Now, the Turcowaz (Turkish) pre-Dreadnought battleships could bring six 11-inch guns to bear in broadside.  Hence the big numbers, especially at short range. They were all the standard dice rolls multiplied by 6/4 = 1.5. The puny 4.1-inch secondary armament is reflected in the stats for those same battleships.  I have included an alternate scheme that ignores the 4.1-inch, and treats the central turret as secondary armament. It carried 11-inch guns, but, being accommodated in the space between superstructures, the guns were of lesser calibre-length L28 against L40). Otherwise I have treated them as the same as the other 11-inch guns. Personally, I'd stay with the 4.1-inch, as defences against destroyers and torpedo boats.

I am very tempted to suggest a rule amendment that prohibits - or at least discourages - the use of a vessel's main armament of greater than 6-inch calibre against small craft (destroyers and smaller). Possibly that is unreasonable, and maybe unnecessary in a general action. Any thoughts on this?

In Lemnos and Georgios Averof, the secondary armament comprises 4 guns capable of firing forward or aft. However, as none of the turrets could possible traverse across a direct fore-and-aft line, I figured that only one or other twin turret could engage a target ahead or astern, not both, even if the target was dead ahead or dead astern.

By contrast, the single turreted 9-inch main guns of Mesudiye and the 5.9-inch of Hamidiye have had to to be halved for broadside, and quartered for fore-and-aft gunnery. That might be ungenerous to the latter, protected cruiser, as my information says the 5.9-inch (150mm) main and 4.7-inch (120mm) secondary armaments were QF - quick firing. It is very tempting at least to beef up their gunnery stats a little on the strength of that, but I'll leave it until some further information comes my way. 

On the other hand, I have left the destroyers' armaments untouched, as being puny enough as they stand.  The well-informed reader might observe that I have left off the torpedo stats from all but the destroyer/ torpedo boats. This is deliberate: I plan to ignore torpedoes from all but the specialist small craft, having an idea that, possibly apart from accidents, no torpedo ever launched from a capital ship or cruiser ever reached or harmed its target. I could be wrong, but such occasions must have been almost vanishingly rare.    

At any rate, I drew up this chart for what it might seem to be worth to anyone, but my interest was primarily in a single ship duel between the two coastal defence battleships.

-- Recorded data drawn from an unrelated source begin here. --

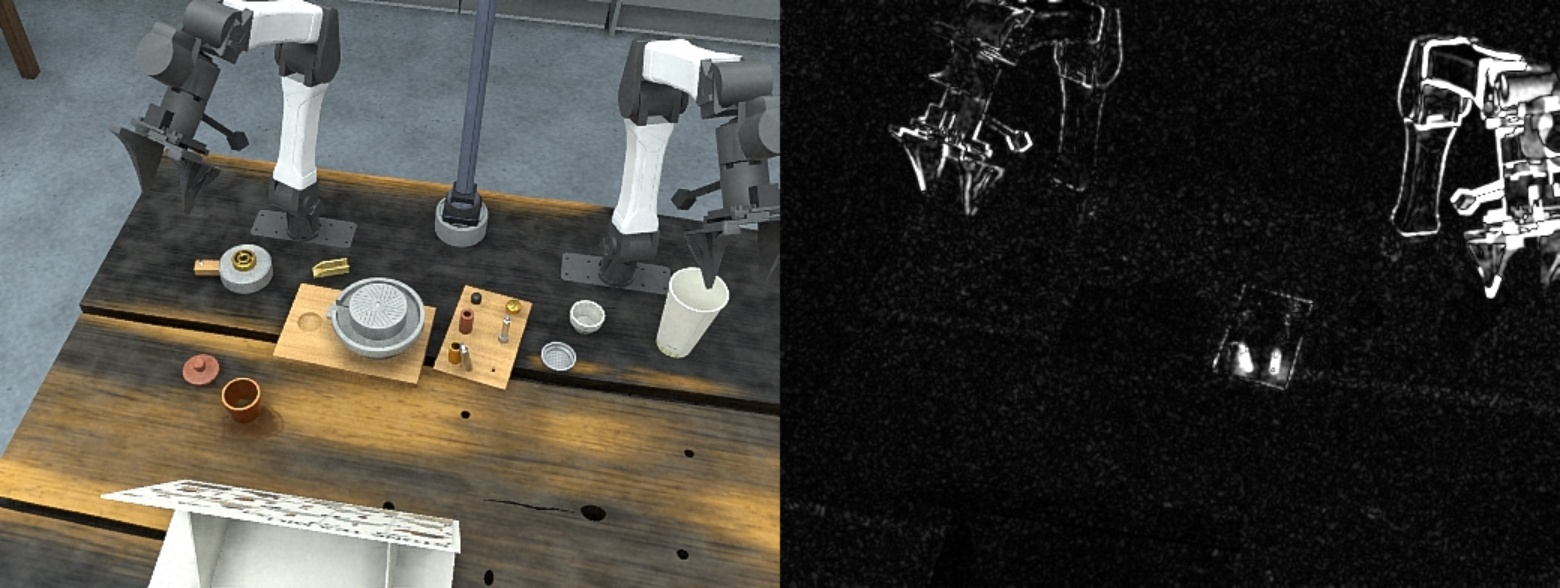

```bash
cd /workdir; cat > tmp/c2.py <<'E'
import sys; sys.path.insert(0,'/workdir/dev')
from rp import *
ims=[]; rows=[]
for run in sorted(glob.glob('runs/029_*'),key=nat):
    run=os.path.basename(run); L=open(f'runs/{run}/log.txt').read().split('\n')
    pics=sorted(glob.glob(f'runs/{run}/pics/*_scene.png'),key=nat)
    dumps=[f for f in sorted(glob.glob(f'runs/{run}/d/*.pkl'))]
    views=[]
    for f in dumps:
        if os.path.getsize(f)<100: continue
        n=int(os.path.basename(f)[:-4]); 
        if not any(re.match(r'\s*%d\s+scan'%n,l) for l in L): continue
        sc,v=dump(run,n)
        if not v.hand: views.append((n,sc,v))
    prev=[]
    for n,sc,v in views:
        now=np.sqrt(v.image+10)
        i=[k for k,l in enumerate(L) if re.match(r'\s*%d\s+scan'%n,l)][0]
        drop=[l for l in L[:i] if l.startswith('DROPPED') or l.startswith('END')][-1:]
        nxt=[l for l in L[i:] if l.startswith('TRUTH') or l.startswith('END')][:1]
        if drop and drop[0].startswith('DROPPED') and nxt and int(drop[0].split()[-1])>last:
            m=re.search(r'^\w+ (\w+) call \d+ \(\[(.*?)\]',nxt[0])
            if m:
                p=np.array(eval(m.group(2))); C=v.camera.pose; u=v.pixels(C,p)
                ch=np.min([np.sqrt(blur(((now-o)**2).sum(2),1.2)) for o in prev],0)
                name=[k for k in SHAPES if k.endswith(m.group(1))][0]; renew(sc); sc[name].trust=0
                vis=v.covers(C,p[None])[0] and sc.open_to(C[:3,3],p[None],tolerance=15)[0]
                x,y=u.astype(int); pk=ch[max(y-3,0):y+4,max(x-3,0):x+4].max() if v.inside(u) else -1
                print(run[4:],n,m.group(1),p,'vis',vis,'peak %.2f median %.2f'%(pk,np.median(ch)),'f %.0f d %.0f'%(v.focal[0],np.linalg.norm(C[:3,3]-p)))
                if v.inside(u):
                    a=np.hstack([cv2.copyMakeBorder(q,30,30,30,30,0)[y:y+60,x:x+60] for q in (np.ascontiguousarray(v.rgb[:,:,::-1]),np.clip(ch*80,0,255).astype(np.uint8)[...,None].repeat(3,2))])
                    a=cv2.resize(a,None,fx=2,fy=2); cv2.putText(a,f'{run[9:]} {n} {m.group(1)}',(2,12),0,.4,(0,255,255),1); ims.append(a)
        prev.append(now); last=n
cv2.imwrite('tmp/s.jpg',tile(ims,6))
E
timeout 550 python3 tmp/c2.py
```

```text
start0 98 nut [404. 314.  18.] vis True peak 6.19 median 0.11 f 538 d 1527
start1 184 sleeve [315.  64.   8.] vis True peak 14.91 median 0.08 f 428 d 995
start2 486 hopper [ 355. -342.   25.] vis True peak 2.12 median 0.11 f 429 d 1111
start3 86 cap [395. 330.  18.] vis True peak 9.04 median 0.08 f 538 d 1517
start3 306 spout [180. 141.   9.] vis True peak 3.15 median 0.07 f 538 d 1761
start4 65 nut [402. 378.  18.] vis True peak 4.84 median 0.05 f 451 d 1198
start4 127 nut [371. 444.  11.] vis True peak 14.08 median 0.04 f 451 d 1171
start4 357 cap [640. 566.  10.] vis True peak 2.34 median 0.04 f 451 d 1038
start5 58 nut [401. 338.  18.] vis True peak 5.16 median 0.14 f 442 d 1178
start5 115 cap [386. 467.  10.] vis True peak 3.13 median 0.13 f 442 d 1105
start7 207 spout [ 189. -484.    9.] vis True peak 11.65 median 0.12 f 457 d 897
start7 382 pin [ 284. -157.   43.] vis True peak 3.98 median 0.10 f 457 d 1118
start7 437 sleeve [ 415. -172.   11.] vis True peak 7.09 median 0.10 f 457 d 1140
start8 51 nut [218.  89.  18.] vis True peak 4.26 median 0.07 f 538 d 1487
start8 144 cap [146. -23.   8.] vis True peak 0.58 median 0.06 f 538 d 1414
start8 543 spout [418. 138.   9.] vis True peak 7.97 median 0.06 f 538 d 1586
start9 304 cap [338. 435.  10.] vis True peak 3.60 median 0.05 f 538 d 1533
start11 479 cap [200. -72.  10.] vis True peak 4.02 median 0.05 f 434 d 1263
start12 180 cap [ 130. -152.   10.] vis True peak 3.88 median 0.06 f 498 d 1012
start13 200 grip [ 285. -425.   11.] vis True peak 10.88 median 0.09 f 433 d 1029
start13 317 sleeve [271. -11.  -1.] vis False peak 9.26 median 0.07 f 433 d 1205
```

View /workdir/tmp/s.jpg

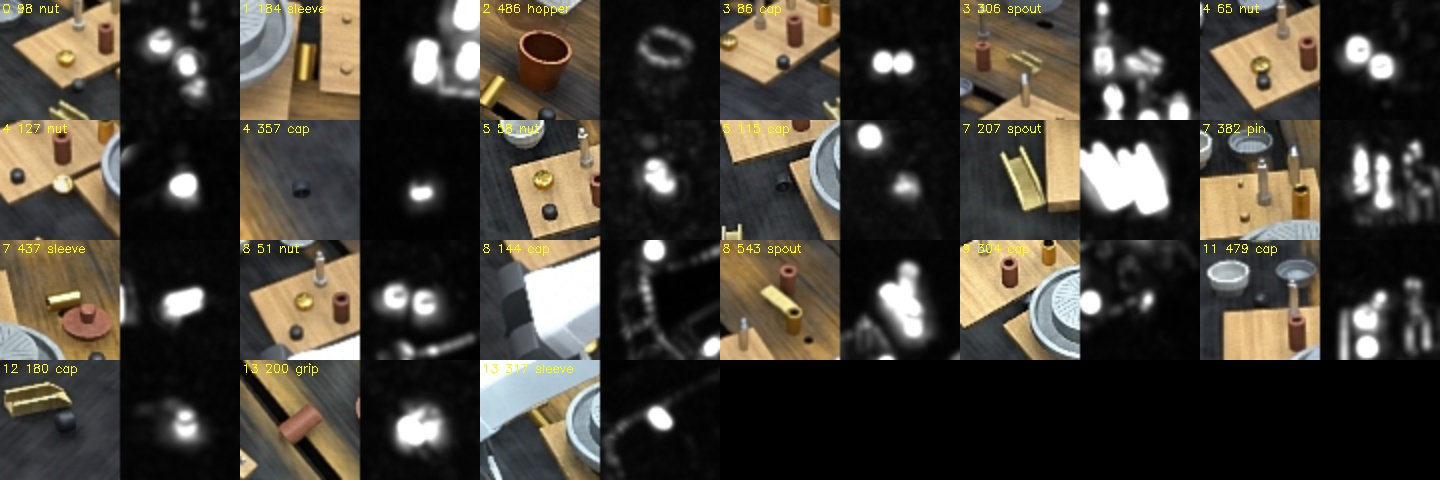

Next time: The Third Week...

Wednesday, October 21, 2020

Fleets painted...


The two Hellenic destroyer/ torpedo boats.
At last, pretty much finished the naval forces for the First Blacklands War.  A couple of vessels I had to modify as I found better pics of their architecture.
Protected (Light) Cruiser Hamidieh.
TNS Hamidieh received some secondary armament, 8 x 5.9-inch (150mm) guns.  I made the shapes of the turrets more rectangular than triangular or trapezoidal as more robust.  I am quite consciously taking some liberties with the original design, but the whole 'cartooning' concept permits such deviations.  I think.
Coastal (Ironclad) Battleship Hydra
I closer examination of very good plan and elevation coloured pictures of  the Original Greek ironclad battleship Hydra, showed its forward main guns were barbette mounted, rather than behind casemates.  So I replaced the casemate guns, and mounted the 10.8-inch chaps either side of the bridge.  They are rather higher than they ought to be I think, and the vessel looks even odder than before, but I'll have to be satisfied with this result.
TNS Messudieh and HNS Hydra, facing off.
I'm thinking of a single ship encounter by way of a prologue of the naval aspects of the War.  This is projected to be a single ship action between respective coastal battleships, Messudieh and Hydra.  
Turcowaz and Hellenic fleets.
We'll close with a couple of plan views of the respective fleets.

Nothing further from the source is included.